Original images, degraded images with \(\sigma =0.5\) and reconstructed images by the CPPA, rCPPA, gCPPA (top row: the gaussian convolution; bottom row: the out-of-focus convolution)

Fig. 6

Evolutions of SNR with respect to the number of iterations (Iteration No.) and computing time (CPU time) (top row: the gaussian convolution with \(\sigma =0.5\); bottom row: the out-of-focus convolution with \(\sigma =0.5\);)

The evolutions of SNR with respect to iterations and computing time are displayed in Fig. 6. It shows that both the CPPA and gCPPA methods reach the higher SNR in a short time.
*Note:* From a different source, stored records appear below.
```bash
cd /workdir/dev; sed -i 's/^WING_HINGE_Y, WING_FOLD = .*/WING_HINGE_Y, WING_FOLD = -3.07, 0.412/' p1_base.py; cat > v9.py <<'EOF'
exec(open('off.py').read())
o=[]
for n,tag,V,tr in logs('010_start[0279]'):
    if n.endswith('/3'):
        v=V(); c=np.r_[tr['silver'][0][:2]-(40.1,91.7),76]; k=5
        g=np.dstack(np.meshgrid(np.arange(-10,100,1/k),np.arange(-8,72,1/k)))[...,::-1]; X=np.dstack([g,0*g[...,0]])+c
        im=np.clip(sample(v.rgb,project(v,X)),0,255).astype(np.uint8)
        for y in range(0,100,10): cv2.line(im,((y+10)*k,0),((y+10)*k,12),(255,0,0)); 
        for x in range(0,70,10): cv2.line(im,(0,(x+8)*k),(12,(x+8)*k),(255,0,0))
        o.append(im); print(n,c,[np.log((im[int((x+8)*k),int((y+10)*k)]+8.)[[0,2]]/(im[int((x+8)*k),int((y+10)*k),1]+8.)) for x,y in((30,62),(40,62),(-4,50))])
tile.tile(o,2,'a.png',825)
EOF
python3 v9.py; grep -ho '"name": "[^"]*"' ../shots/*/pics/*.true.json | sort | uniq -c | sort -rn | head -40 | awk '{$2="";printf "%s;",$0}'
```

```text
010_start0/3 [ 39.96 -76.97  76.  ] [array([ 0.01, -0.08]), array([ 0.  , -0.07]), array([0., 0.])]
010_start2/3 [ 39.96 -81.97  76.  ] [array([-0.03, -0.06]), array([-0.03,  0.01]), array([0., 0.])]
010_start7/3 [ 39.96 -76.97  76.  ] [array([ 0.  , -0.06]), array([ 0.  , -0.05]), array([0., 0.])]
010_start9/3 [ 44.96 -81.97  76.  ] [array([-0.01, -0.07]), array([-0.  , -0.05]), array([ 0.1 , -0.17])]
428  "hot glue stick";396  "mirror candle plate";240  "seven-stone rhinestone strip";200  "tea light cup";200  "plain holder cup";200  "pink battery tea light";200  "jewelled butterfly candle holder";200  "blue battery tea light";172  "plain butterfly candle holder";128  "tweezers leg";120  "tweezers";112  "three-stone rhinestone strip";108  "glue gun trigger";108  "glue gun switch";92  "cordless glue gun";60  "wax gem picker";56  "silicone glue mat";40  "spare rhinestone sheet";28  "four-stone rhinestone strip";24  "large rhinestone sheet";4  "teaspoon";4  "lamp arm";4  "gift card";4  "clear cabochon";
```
However, the CPPA converges to the solutions worse than that of the rCPPA, while the gCPPA converges to better solutions than the rCPPA in TV uniform noise removal problem.

The numerical results on more experiments with different \(\sigma \) are put into Table 3 for comparisons.

Table 3 Results of the CPPA, rCPPA and gCPPA with different \(\sigma \)

In Table 3, each set of \(\cdot \setminus \cdot \setminus \cdot \) represents the number of iterations, the computing time in seconds and the restored SNR when the stopping criterion (3.10) is met. From Table 3, one can conclude that: the rCPPA has better performance comparing with the CPPA in SNR, but worse in the number of iterations and cpu-time, while the gCPPA has better performance comparing with the CPPA in all terms including SNR, the number of iterations and cpu-time.

4 Conclusions

In this paper, we propose two customized proximal point algorithm by modifying the prediction step involving no relaxation step. We have proposed two new CPPAs (i.e., gCPPA and eCPPA), both do not involve any relaxation step but still keep the same convergence properties as the CPPA within some relaxation steps. Numerical results have demonstrated that the proposed methods are more effective than some state-of-the-art methods.